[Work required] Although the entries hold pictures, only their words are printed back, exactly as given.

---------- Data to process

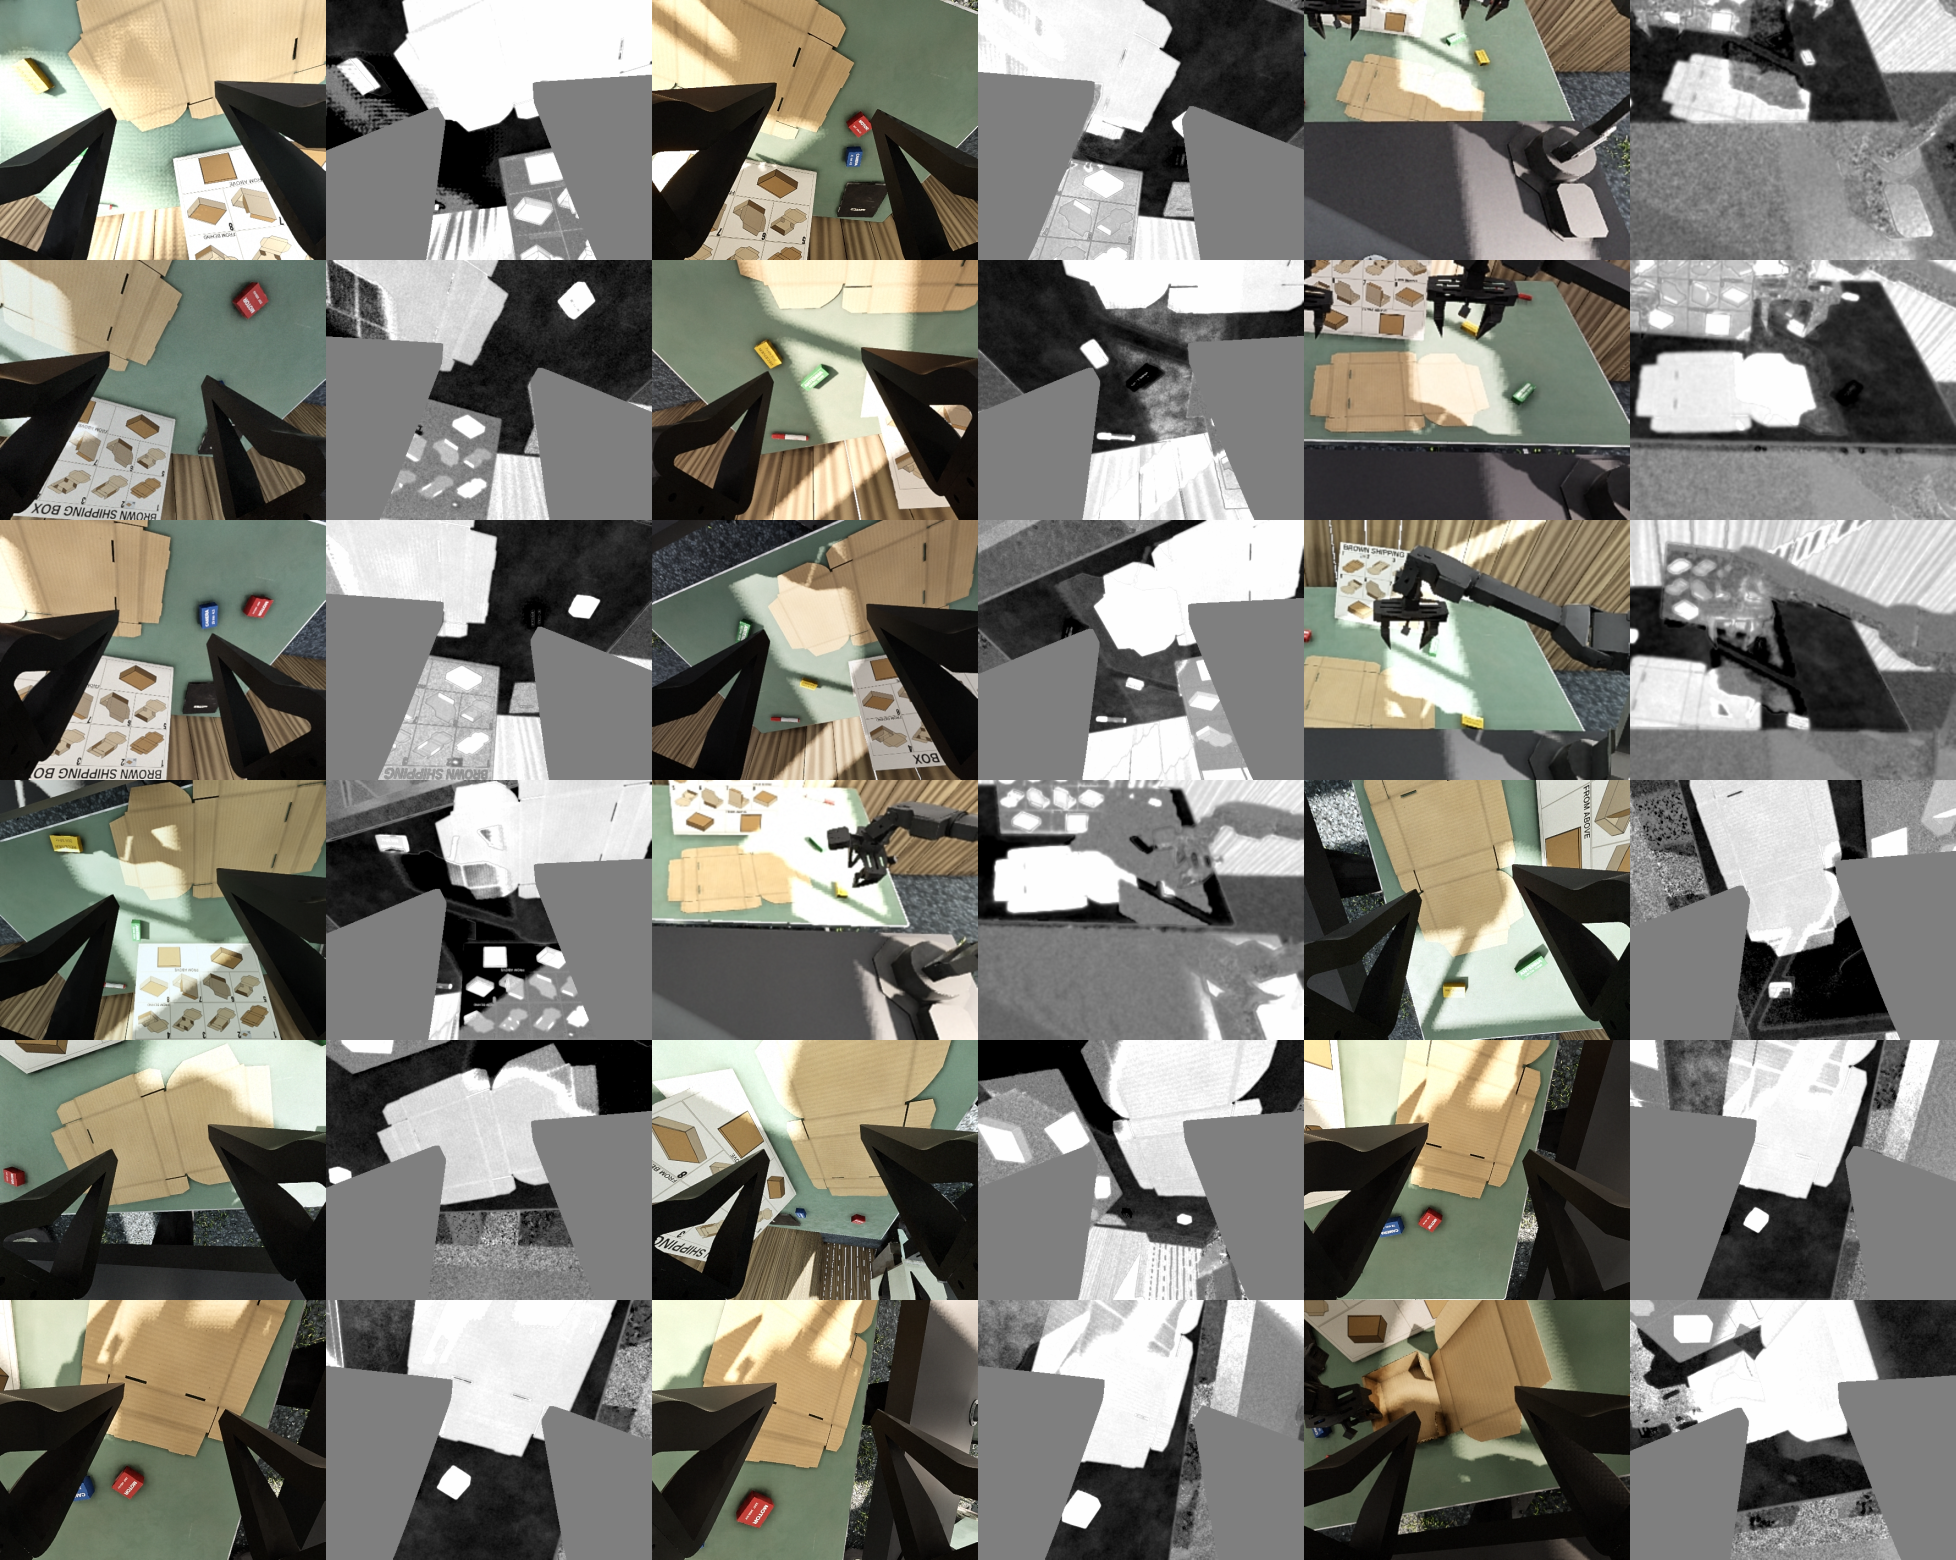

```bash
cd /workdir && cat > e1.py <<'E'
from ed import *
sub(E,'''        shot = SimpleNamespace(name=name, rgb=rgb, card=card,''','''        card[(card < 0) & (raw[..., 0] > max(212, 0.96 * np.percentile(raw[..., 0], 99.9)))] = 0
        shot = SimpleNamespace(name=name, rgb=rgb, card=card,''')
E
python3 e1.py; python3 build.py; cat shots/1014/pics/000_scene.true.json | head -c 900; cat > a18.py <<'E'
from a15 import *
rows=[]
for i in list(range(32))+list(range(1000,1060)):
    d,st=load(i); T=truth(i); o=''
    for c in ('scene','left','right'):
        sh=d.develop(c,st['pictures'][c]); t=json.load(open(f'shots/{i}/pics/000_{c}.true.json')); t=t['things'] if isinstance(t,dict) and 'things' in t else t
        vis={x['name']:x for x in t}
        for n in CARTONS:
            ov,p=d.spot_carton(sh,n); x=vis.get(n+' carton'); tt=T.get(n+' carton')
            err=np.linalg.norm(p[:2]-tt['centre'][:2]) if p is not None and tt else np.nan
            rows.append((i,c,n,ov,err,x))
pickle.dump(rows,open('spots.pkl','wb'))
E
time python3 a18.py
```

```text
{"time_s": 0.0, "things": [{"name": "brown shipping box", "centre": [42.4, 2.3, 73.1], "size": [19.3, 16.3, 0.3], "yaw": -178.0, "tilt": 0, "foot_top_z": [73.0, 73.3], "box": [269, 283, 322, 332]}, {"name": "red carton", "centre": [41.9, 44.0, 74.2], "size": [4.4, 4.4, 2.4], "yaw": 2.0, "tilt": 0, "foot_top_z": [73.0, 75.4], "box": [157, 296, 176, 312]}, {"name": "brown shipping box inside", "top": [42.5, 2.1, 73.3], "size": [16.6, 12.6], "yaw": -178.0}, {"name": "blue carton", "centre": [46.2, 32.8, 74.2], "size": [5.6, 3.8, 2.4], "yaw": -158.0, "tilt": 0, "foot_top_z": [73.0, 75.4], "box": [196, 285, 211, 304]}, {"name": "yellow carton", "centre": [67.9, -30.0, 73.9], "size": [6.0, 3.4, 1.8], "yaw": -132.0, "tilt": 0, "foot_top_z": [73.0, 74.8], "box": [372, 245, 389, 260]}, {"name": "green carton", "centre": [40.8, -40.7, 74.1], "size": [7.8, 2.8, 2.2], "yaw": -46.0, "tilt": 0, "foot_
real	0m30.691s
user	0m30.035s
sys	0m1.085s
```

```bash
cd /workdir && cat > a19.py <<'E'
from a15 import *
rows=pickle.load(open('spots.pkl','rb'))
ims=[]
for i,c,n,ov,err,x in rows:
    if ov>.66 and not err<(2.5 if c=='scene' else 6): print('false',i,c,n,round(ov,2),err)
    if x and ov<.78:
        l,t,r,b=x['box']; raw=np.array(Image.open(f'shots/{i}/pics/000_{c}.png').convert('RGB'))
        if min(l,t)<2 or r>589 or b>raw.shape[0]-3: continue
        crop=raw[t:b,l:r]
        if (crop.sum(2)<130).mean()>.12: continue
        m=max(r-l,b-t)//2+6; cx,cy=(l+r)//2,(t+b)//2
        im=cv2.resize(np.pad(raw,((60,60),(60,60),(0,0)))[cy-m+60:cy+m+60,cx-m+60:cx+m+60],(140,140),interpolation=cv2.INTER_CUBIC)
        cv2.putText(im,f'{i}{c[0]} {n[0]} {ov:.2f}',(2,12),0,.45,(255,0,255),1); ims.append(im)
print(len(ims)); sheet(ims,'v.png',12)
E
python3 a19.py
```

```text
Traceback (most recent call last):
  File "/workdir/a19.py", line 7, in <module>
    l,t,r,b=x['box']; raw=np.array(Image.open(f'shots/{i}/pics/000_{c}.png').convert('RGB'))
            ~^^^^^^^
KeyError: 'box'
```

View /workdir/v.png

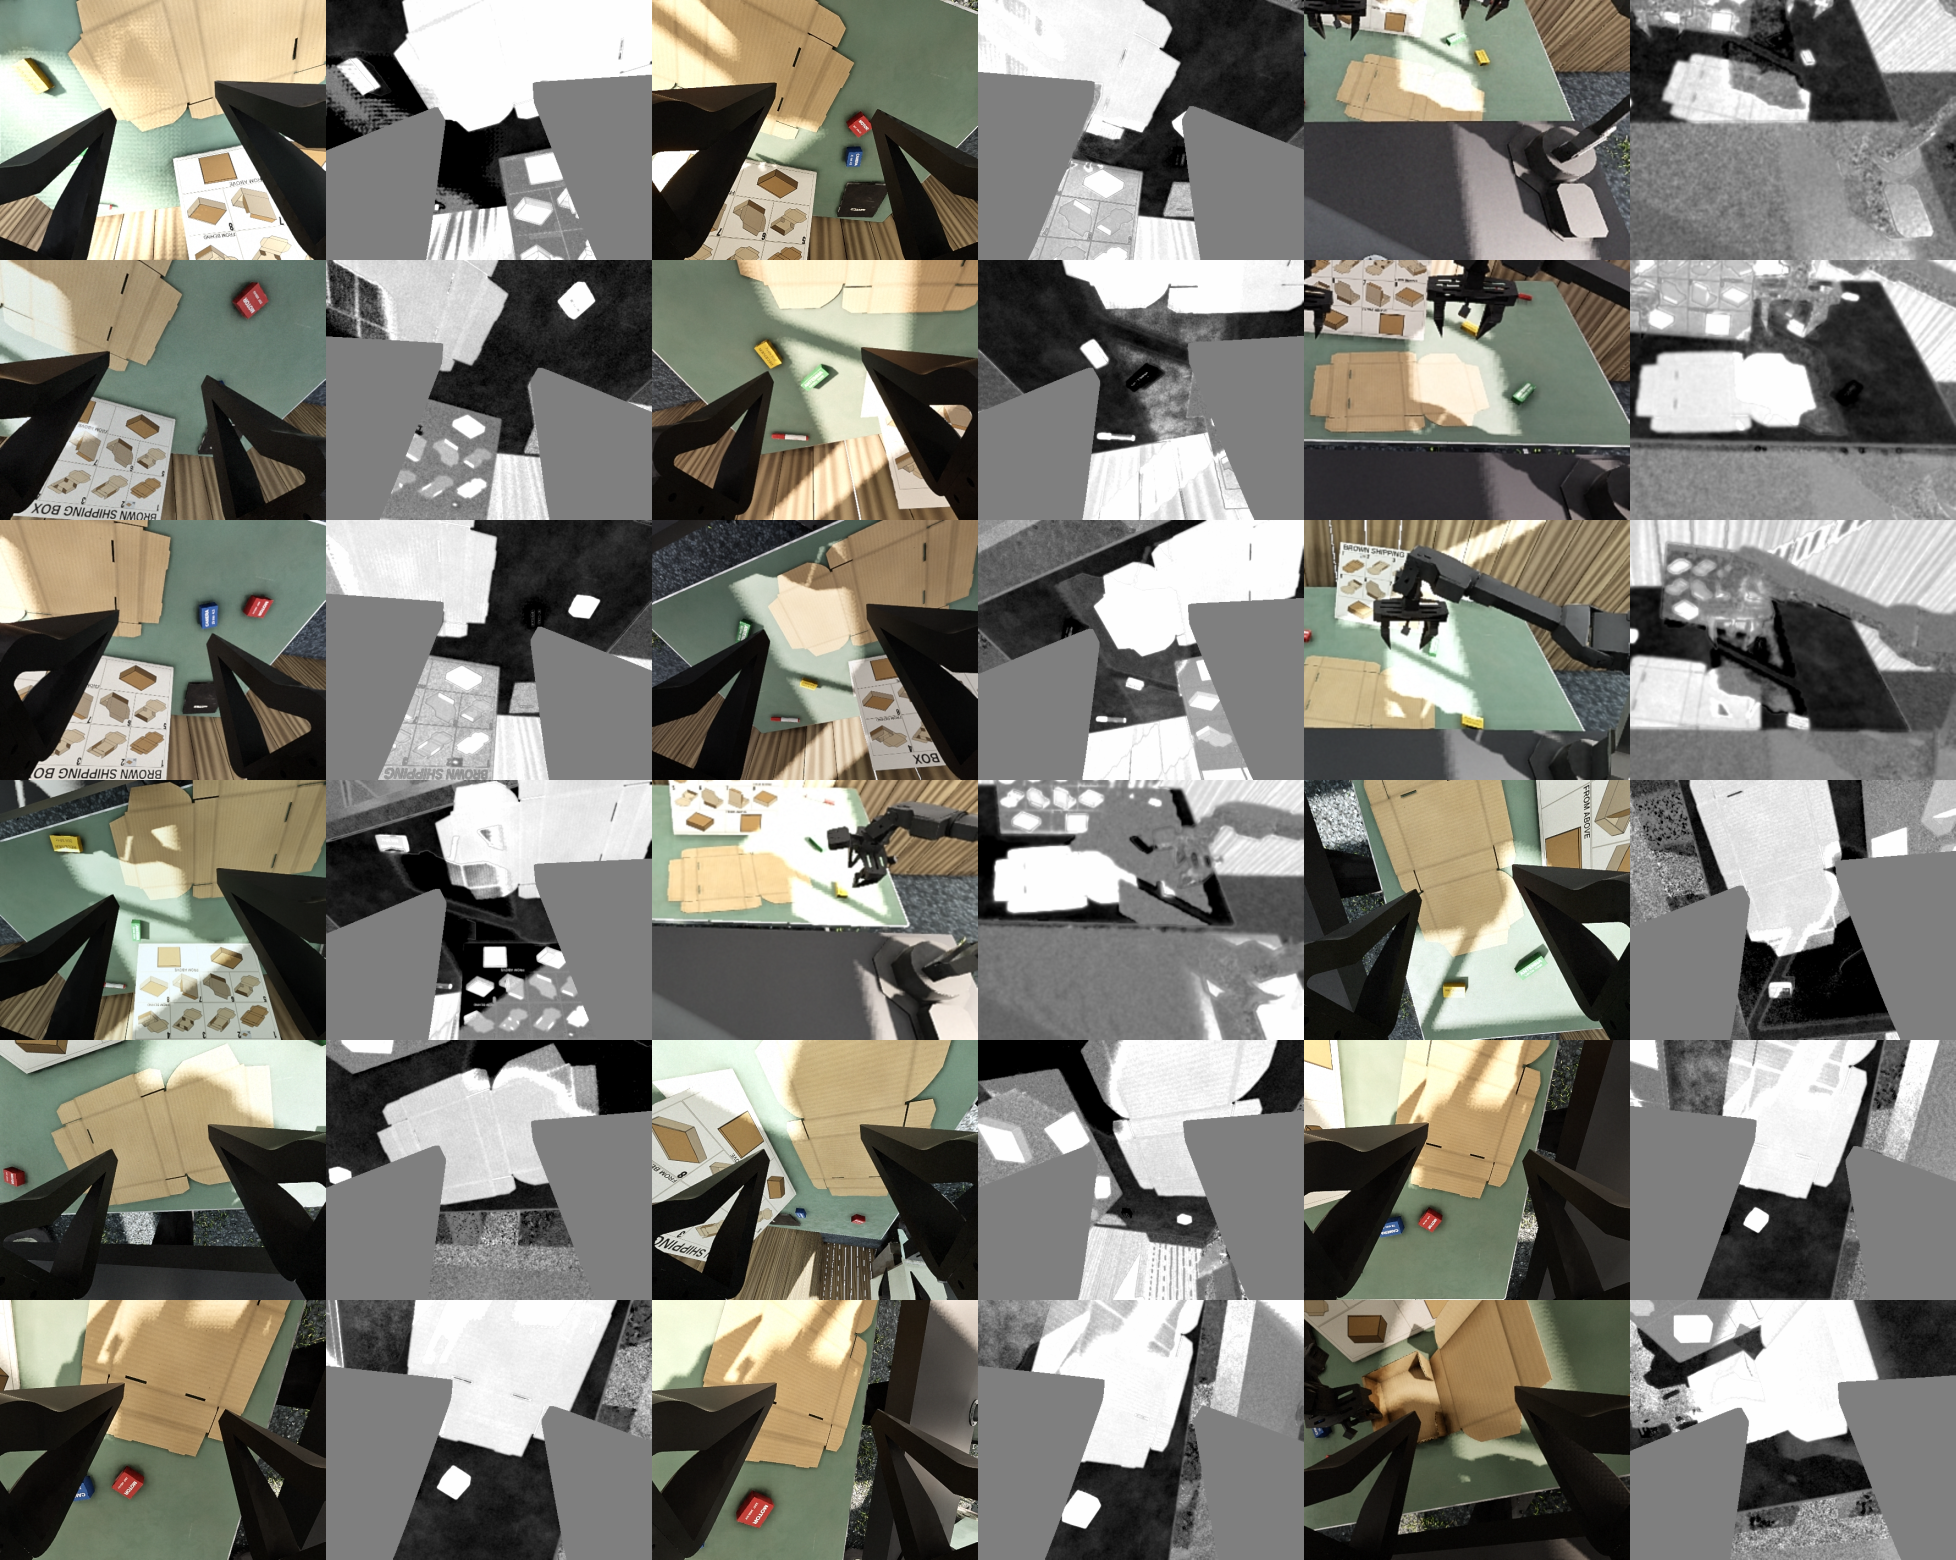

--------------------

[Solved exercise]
```bash
cd /workdir && cat > e1.py <<'E'
from ed import *
sub(E,'''        shot = SimpleNamespace(name=name, rgb=rgb, card=card,''','''        card[(card < 0) & (raw[..., 0] > max(212, 0.96 * np.percentile(raw[..., 0], 99.9)))] = 0
        shot = SimpleNamespace(name=name, rgb=rgb, card=card,''')
E
python3 e1.py; python3 build.py; cat shots/1014/pics/000_scene.true.json | head -c 900; cat > a18.py <<'E'
from a15 import *
rows=[]
for i in list(range(32))+list(range(1000,1060)):
    d,st=load(i); T=truth(i); o=''
    for c in ('scene','left','right'):
        sh=d.develop(c,st['pictures'][c]); t=json.load(open(f'shots/{i}/pics/000_{c}.true.json')); t=t['things'] if isinstance(t,dict) and 'things' in t else t
        vis={x['name']:x for x in t}
        for n in CARTONS:
            ov,p=d.spot_carton(sh,n); x=vis.get(n+' carton'); tt=T.get(n+' carton')
            err=np.linalg.norm(p[:2]-tt['centre'][:2]) if p is not None and tt else np.nan
            rows.append((i,c,n,ov,err,x))
pickle.dump(rows,open('spots.pkl','wb'))
E
time python3 a18.py
```

```text
{"time_s": 0.0, "things": [{"name": "brown shipping box", "centre": [42.4, 2.3, 73.1], "size": [19.3, 16.3, 0.3], "yaw": -178.0, "tilt": 0, "foot_top_z": [73.0, 73.3], "box": [269, 283, 322, 332]}, {"name": "red carton", "centre": [41.9, 44.0, 74.2], "size": [4.4, 4.4, 2.4], "yaw": 2.0, "tilt": 0, "foot_top_z": [73.0, 75.4], "box": [157, 296, 176, 312]}, {"name": "brown shipping box inside", "top": [42.5, 2.1, 73.3], "size": [16.6, 12.6], "yaw": -178.0}, {"name": "blue carton", "centre": [46.2, 32.8, 74.2], "size": [5.6, 3.8, 2.4], "yaw": -158.0, "tilt": 0, "foot_top_z": [73.0, 75.4], "box": [196, 285, 211, 304]}, {"name": "yellow carton", "centre": [67.9, -30.0, 73.9], "size": [6.0, 3.4, 1.8], "yaw": -132.0, "tilt": 0, "foot_top_z": [73.0, 74.8], "box": [372, 245, 389, 260]}, {"name": "green carton", "centre": [40.8, -40.7, 74.1], "size": [7.8, 2.8, 2.2], "yaw": -46.0, "tilt": 0, "foot_
real	0m30.691s
user	0m30.035s
sys	0m1.085s
```

```bash
cd /workdir && cat > a19.py <<'E'
from a15 import *
rows=pickle.load(open('spots.pkl','rb'))
ims=[]
for i,c,n,ov,err,x in rows:
    if ov>.66 and not err<(2.5 if c=='scene' else 6): print('false',i,c,n,round(ov,2),err)
    if x and ov<.78:
        l,t,r,b=x['box']; raw=np.array(Image.open(f'shots/{i}/pics/000_{c}.png').convert('RGB'))
        if min(l,t)<2 or r>589 or b>raw.shape[0]-3: continue
        crop=raw[t:b,l:r]
        if (crop.sum(2)<130).mean()>.12: continue
        m=max(r-l,b-t)//2+6; cx,cy=(l+r)//2,(t+b)//2
        im=cv2.resize(np.pad(raw,((60,60),(60,60),(0,0)))[cy-m+60:cy+m+60,cx-m+60:cx+m+60],(140,140),interpolation=cv2.INTER_CUBIC)
        cv2.putText(im,f'{i}{c[0]} {n[0]} {ov:.2f}',(2,12),0,.45,(255,0,255),1); ims.append(im)
print(len(ims)); sheet(ims,'v.png',12)
E
python3 a19.py
```

```text
Traceback (most recent call last):
  File "/workdir/a19.py", line 7, in <module>
    l,t,r,b=x['box']; raw=np.array(Image.open(f'shots/{i}/pics/000_{c}.png').convert('RGB'))
            ~^^^^^^^
KeyError: 'box'
```

View /workdir/v.png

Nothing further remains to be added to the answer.